Bryn raced over the open area, trying to keep to the shadows as much as she could; the moonlight was traitorously bright out, but she made it to the garden and hid in the dark overhang of a still-blooming rosebush for a moment. Lights were on in the secured-facility building, and she saw into the windows at the front; there were at least three or four burly, sour-looking nurses who were off to check the rooms. Someone would find the “body” soon.
The patio doors off the garden were locked tight. No way inside. She followed the curve of the building around, testing windows, and finally found one that was open to admit a cool night breeze. She slid it up, careful of the noise, and cast a quick look inside to scout the footing. It was clear beneath, and she slithered over the sill and down to the carpet without much noise.
The old woman sleeping on the gurney—unrestrained, except for the metal railings—didn’t stir. She looked as frail as a dandelion, but someone cared about her—there was a thick, hand-knitted afghan tucked around her, and a pillow nicer than anything available in the facility. Bryn scanned her bedside table, but found no trace of a cell phone or landline. She eased the door open. This facility had wider hallways, nicer carpet, big windows, and—unfortunately—more nurses. These were going door-to-door, methodically checking beds; when one went into a room, another came out, as if they’d planned it that way to cover any eventuality.
Bryn closed the door with a faint click and looked around. The bathroom wasn’t big, and she had the distinct feeling they’d be looking inside it anyway as they searched. Likewise the narrow closet. She went back to the window and closed it, and heard footsteps approaching.
Time to decide.
She dropped to the carpet and rolled into the shadows cast by the dangling afghan on the far side of the gurney/bed. There was no way to get all the way underneath, so it was the best she could do. Her heart hammered as the attendant stepped inside, opened the bathroom, the closet, and came over to check the window.
He never glanced her way. The woman on the bed, as Bryn had guessed, would be of no real interest to him, and he’d be focused instead on the concealed places, not the open ones.
Bryn let out a slow breath as he finished his search, exited the room, and shut the door behind him. She stood up and followed him, peeping out the narrow crack of wood to check the hallway. She waited until the staff had completely finished their search of the hall. One went back to the round nurses’ station desks; the others moved on, presumably to the next set of rooms.
“Thanks,” Bryn whispered to the sleeping lady, and slipped out.
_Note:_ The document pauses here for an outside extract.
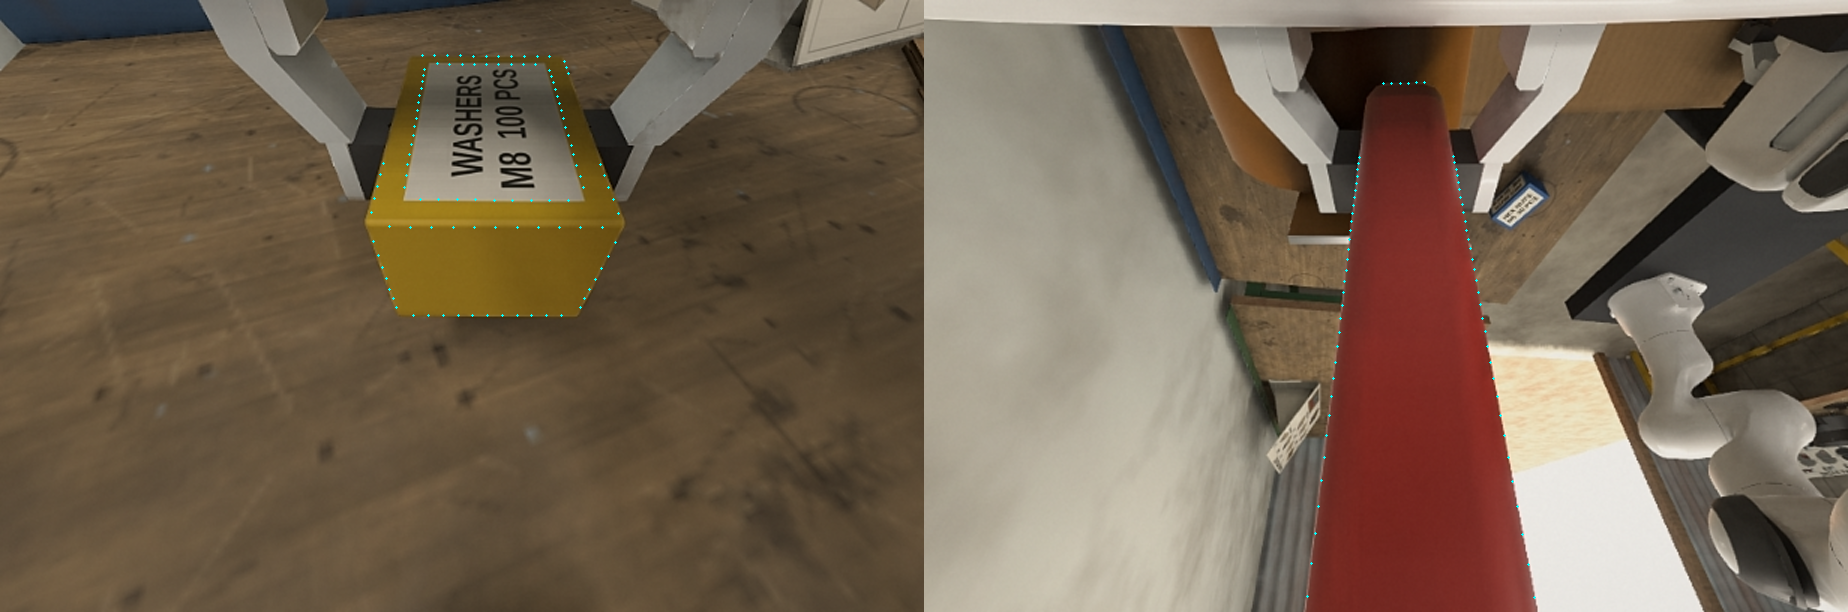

She hugged the wall, watching the nurse at the station. This one was a woman, and she had her back turned as she spoke on the phone.
“No sign of anyone,” the nurse was saying. “We’re clear in here. Blanton’s checking the parking lot out front. The gates haven’t opened, and we haven’t had any motion detectors go off. Nothing on surveillance in the front. I think she must still be on your side.” That, at least, answered the question of whether the nurses in this building of the facility would be sympathetic. “I’m telling you, we already checked the rooms. Every room. Either she’s in your building or she’s out on the grounds. Yeah, we’re searching the garden. Keep your knickers on. She won’t get far.”
The nurse hung up the phone, and Bryn backed up and into another room. This one held a sleeping man with an oxygen mask and an IV drip. Colorful, angular drawings were taped all over the walls—grandkids’ or great-grandkids’ projects, Bryn assumed. It was still a sterile, grim room, but it was trying to be cheerful.
There was a cell phone plugged in on the nightstand.
Bryn’s heart leaped. She eased over to it and unplugged it, trying to move as quietly as possible. The thing was shut off, but once she’d touched the power button, it gave out a nice, loud, musical tone she couldn’t muffle.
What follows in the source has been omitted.